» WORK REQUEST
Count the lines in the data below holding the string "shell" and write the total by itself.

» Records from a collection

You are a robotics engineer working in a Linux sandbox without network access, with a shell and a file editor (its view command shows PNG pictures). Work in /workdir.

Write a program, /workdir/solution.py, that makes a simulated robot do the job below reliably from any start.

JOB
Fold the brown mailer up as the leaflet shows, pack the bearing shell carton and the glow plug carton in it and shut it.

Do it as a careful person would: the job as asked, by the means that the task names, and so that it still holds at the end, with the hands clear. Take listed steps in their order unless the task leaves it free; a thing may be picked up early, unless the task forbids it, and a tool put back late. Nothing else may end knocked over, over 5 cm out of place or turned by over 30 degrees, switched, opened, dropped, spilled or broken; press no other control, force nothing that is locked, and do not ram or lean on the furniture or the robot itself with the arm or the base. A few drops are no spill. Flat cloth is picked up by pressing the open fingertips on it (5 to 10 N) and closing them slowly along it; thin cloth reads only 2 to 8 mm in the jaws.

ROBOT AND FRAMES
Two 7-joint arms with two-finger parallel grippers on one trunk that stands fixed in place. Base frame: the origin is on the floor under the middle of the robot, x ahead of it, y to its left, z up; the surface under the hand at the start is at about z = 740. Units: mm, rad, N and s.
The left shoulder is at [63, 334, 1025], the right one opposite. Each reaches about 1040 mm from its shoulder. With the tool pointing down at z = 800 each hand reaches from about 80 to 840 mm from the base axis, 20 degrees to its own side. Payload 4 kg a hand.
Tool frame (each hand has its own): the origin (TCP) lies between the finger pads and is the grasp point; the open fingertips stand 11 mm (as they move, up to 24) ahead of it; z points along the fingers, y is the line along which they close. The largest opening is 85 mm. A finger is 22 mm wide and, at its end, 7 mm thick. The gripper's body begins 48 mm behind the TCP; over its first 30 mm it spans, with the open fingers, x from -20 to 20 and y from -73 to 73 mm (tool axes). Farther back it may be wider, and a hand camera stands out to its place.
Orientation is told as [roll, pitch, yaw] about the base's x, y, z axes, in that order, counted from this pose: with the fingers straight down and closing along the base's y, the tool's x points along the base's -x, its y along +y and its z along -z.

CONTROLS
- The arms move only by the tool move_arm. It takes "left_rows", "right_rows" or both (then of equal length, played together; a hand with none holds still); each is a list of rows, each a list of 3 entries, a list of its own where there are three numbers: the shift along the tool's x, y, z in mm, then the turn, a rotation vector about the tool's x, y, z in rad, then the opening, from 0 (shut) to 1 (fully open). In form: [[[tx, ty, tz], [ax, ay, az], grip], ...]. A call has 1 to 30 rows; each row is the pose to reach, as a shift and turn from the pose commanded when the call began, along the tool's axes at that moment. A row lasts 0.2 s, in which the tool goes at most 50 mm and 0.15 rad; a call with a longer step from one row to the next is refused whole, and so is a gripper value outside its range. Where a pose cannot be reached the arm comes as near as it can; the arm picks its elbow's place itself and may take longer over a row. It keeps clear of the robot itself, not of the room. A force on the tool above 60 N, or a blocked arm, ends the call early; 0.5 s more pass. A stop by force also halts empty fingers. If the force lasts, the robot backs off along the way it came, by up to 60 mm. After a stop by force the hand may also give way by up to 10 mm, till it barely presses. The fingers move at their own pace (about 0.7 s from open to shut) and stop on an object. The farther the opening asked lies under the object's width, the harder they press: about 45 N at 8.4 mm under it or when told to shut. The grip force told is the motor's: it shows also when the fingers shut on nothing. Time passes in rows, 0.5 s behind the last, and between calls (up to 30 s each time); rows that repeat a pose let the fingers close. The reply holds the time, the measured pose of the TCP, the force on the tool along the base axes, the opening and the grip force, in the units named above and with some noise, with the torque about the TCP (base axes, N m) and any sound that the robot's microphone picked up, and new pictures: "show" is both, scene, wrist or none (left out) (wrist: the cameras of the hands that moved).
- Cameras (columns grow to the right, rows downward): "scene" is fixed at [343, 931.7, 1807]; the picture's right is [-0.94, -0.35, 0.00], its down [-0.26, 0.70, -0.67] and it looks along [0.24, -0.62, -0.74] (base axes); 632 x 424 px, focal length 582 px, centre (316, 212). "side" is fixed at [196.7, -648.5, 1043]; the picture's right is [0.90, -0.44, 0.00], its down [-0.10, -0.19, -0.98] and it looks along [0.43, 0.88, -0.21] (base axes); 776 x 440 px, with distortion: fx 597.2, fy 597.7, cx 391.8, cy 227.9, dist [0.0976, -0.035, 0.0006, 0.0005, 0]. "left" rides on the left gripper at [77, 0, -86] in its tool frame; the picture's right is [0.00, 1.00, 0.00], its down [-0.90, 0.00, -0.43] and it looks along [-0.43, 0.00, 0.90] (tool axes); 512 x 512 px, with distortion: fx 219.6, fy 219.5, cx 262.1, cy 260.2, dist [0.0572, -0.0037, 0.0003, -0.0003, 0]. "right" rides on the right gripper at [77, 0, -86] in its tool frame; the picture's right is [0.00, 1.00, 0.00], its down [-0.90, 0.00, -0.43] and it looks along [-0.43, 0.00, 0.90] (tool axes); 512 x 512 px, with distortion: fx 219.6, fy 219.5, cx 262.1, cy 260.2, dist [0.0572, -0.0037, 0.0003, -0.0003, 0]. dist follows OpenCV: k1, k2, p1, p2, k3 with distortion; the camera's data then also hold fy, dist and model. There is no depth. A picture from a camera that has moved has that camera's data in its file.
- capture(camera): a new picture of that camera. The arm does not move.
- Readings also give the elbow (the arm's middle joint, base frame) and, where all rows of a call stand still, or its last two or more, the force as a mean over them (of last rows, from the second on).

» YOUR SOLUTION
2